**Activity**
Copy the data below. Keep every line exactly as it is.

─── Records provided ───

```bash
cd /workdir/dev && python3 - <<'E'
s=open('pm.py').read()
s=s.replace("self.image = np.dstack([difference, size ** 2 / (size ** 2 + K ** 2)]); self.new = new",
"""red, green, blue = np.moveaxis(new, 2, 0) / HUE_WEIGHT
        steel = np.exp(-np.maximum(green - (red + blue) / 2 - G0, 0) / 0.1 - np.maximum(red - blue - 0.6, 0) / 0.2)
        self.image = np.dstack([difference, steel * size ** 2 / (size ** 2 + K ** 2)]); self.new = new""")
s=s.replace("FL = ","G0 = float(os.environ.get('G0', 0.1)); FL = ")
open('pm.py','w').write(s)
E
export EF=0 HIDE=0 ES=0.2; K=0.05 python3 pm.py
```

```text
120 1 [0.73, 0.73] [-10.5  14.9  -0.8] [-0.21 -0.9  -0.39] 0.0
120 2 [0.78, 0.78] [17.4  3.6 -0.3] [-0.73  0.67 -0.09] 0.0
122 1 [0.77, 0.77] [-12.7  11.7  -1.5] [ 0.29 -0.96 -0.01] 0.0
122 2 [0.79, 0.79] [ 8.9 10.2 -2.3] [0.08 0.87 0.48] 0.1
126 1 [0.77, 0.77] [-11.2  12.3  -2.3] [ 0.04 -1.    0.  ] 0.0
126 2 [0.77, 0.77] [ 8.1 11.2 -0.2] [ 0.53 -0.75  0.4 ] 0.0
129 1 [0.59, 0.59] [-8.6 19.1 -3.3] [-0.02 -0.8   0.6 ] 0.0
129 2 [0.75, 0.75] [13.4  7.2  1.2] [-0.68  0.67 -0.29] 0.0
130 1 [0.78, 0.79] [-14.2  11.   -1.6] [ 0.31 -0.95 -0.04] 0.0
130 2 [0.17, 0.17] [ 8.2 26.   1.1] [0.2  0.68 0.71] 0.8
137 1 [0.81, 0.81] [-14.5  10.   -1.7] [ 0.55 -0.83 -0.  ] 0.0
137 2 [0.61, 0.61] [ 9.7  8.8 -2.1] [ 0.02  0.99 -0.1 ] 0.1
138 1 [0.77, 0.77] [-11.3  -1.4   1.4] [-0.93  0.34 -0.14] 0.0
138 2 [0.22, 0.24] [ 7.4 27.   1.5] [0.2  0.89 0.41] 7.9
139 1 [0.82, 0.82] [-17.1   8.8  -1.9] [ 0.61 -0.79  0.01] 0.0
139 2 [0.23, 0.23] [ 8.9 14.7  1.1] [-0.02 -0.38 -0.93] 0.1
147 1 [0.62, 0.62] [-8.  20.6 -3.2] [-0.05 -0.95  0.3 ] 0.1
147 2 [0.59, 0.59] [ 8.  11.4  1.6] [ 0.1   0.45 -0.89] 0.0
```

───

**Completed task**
```bash
cd /workdir/dev && python3 - <<'E'
s=open('pm.py').read()
s=s.replace("self.image = np.dstack([difference, size ** 2 / (size ** 2 + K ** 2)]); self.new = new",
"""red, green, blue = np.moveaxis(new, 2, 0) / HUE_WEIGHT
        steel = np.exp(-np.maximum(green - (red + blue) / 2 - G0, 0) / 0.1 - np.maximum(red - blue - 0.6, 0) / 0.2)
        self.image = np.dstack([difference, steel * size ** 2 / (size ** 2 + K ** 2)]); self.new = new""")
s=s.replace("FL = ","G0 = float(os.environ.get('G0', 0.1)); FL = ")
open('pm.py','w').write(s)
E
export EF=0 HIDE=0 ES=0.2; K=0.05 python3 pm.py
```

```text
120 1 [0.73, 0.73] [-10.5  14.9  -0.8] [-0.21 -0.9  -0.39] 0.0
120 2 [0.78, 0.78] [17.4  3.6 -0.3] [-0.73  0.67 -0.09] 0.0
122 1 [0.77, 0.77] [-12.7  11.7  -1.5] [ 0.29 -0.96 -0.01] 0.0
122 2 [0.79, 0.79] [ 8.9 10.2 -2.3] [0.08 0.87 0.48] 0.1
126 1 [0.77, 0.77] [-11.2  12.3  -2.3] [ 0.04 -1.    0.  ] 0.0
126 2 [0.77, 0.77] [ 8.1 11.2 -0.2] [ 0.53 -0.75  0.4 ] 0.0
129 1 [0.59, 0.59] [-8.6 19.1 -3.3] [-0.02 -0.8   0.6 ] 0.0
129 2 [0.75, 0.75] [13.4  7.2  1.2] [-0.68  0.67 -0.29] 0.0
130 1 [0.78, 0.79] [-14.2  11.   -1.6] [ 0.31 -0.95 -0.04] 0.0
130 2 [0.17, 0.17] [ 8.2 26.   1.1] [0.2  0.68 0.71] 0.8
137 1 [0.81, 0.81] [-14.5  10.   -1.7] [ 0.55 -0.83 -0.  ] 0.0
137 2 [0.61, 0.61] [ 9.7  8.8 -2.1] [ 0.02  0.99 -0.1 ] 0.1
138 1 [0.77, 0.77] [-11.3  -1.4   1.4] [-0.93  0.34 -0.14] 0.0
138 2 [0.22, 0.24] [ 7.4 27.   1.5] [0.2  0.89 0.41] 7.9
139 1 [0.82, 0.82] [-17.1   8.8  -1.9] [ 0.61 -0.79  0.01] 0.0
139 2 [0.23, 0.23] [ 8.9 14.7  1.1] [-0.02 -0.38 -0.93] 0.1
147 1 [0.62, 0.62] [-8.  20.6 -3.2] [-0.05 -0.95  0.3 ] 0.1
147 2 [0.59, 0.59] [ 8.  11.4  1.6] [ 0.1   0.45 -0.89] 0.0
```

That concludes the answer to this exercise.